Will China continue to trade in wildlife after coronavirus ban?

Photo by Vincent van Zalinge on Unsplash
Photo by Vincent van Zalinge on Unsplash

For the past two weeks, China’s police have been raiding houses, restaurants and makeshift markets across the country, arresting nearly 700 people for breaking the temporary ban on catching, selling or eating wild animals.

Almost 40.000 animals, including squirrels, weasels and boars, were confiscated. The scale of the crackdown suggests that China’s taste for eating wildlife and using animal parts for medicinal purposes is not likely to disappear overnight, despite potential links to the new coronavirus.

Traders legally selling donkey, dog, deer, crocodile and other meat told Reuters they plan to get back to business as soon as the markets reopen.

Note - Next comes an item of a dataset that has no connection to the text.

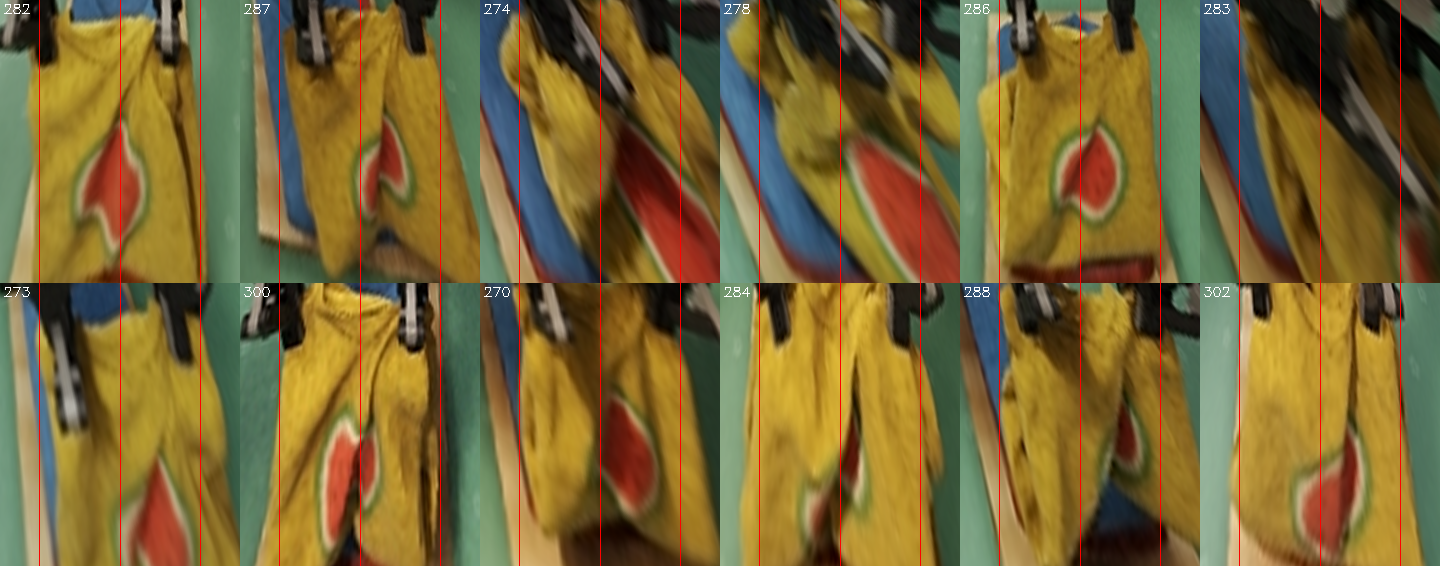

“I’d like to sell once the ban is lifted,” said Gong Jian, who runs a wildlife store online and operates shops in China’s autonomous Inner Mongolia region. “People like buying wildlife. They buy for themselves to eat or give as presents because it is very presentable and gives you face.”

Gong said he was storing crocodile and deer meat in large freezers, but would have to kill all the quails he had been breeding as supermarkets were no longer buying his eggs and they cannot be eaten after freezing.

Scientists suspect, but have not proven, that the new coronavirus passed to humans from bats via pangolins, a small ant-eating mammal whose scales are highly prized in traditional Chinese medicine.

‘Animals are living for man, not sharing the earth with man’
Some of the earliest infections were found in people who had exposure to Wuhan’s seafood market, where bats, snakes, civets and other wildlife were sold. China temporarily shut down all such markets in January, warning that eating wild animals posed a threat to public health and safety.

That may not be enough to change tastes or attitudes that are deeply rooted in the country’s culture and history.

“In many people’s eyes, animals are living for man, not sharing the earth with man,” said Wang Song, a retired researcher of Zoology at the Chinese Academy of Sciences.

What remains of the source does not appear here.